In the interest of maintaining some sort of Lenten discipline, I took a break at around 2pm to find ten minutes of "quiet time." Having found it in bed, under the duvet, it was almost inevitable that I should fall asleep. But before the nap set in, I thought a little about church this morning -- about the quiet time we had after the sermon, during which all 80 or so people sat in near silence and I suppose relaxed into the space of the moment:
the sound of a newly-baptized infant burbling to itself, and kids playing upstairs in the nursery. Traffic occasionally rumbling past the front doors, and something else -- breath, I suppose. The silence of 80 people listening to silence is different in character from the sound of that same crowd listening to a sermon. We hear each other. And listening was the theme of the sermon (one that I had a tough time following today, and might try to catch again online, here. Apparently I wasn't listening very well.) At that time, during worship, I found myself thinking of the silence of Quakers -- the listening that is only broken when someone is genuinely moved by the Spirit, to speak or sing, or declaim. It's a reminder of collectivity, and I was really moved by it this morning -- church is my job, and I often forget how to relax into worship, on account of that. So the silence really was golden this morning.
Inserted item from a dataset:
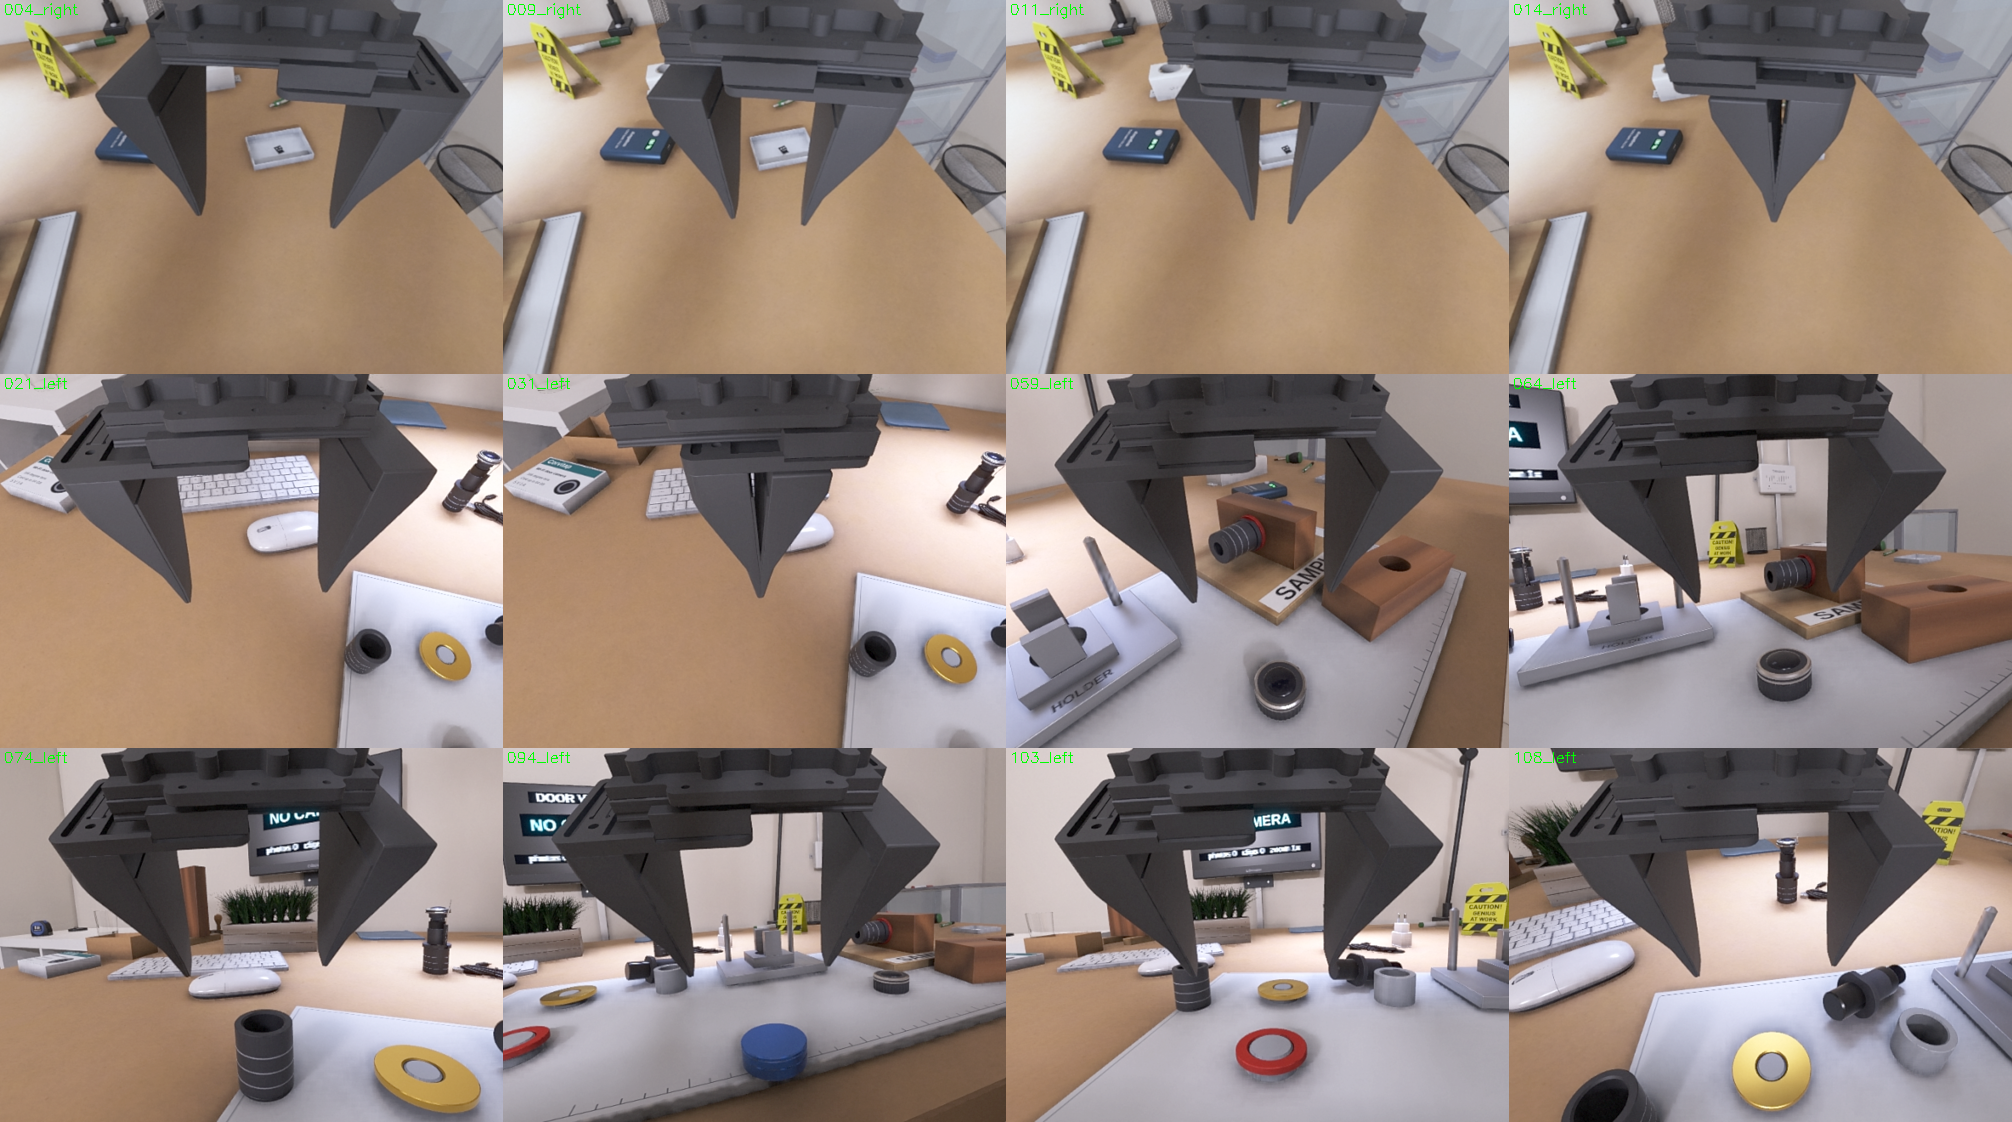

80 people breathing together really is something. It's intimate, and I hunger for intimacy. Though perhaps not more than the next person. Are we aware of it? The effect of all our hurrying and freneticism is isolation. As someone said to me recently, just having time to do nothing if one chooses can result in a thawing -- of those layers of isolation, perhaps. 80 people breathing quietly together, and doing nothing else, free to think what they choose -- perhaps we thaw a little there too. Like when one holds hands with strangers for a few moments, to pray -- for just a few seconds, we're aware of each other in a new way. Maybe that's how we touched God today.

Day 17.

Friday, February 26, 2010


Going on day two of having my son in the office with me, which isn't nearly as difficult as it might seem -- when we aren't busy running the food shelf, he entertains himself pretty well. He's giggling over "Calvin and Hobbes" just now. But it's dull as ditchwater compared to any number of other things he could be doing, I suspect, and his dad will come for him pretty soon. I hope. Mid-afternoon, still time to catch some shows, maybe convince his dad to take him sledding. School holidays... I'm shaking off the last vestiges of a migraine as well, one that settled in the day before yesterday, and while the last of the pain seems resolved my eyes are still a little light-sensitive. Not surprisingly, I'm in a mood of low ebb. It's been a good week, but very busy -- three nights at meetings. I skipped my son's school conference this morning, I suspect (never did get confirmation of the appointment from his teacher.) Unless something magical happens this afternoon, I'll most likely work tomorrow as well, a thought that really doesn't appeal to me. And if the old man doesn't show up soon, I'll have to leave the office and find some food for my kid. He's late... BLAH. Sorry, that's all I got at the moment. Wow - "Lightning Crashes" by LIVE on Pandora. Haven't heard that in a while.



Evidently I'm the only one who thought "Break My Stride" was funny. Oh well.

Tuesday, February 23, 2010

Break My Stride

Dumb, funny, low-tech and a little queer: the song that let me know everything was gonna be OH KAY this morning (as I stood there in the restroom at Lunds).

Monday, February 22, 2010

a little kvetching to the universe

Why is it so damned hard for certain people to know what it is they want from me, and to make that clear? Why is it so hard for them to understand what I need?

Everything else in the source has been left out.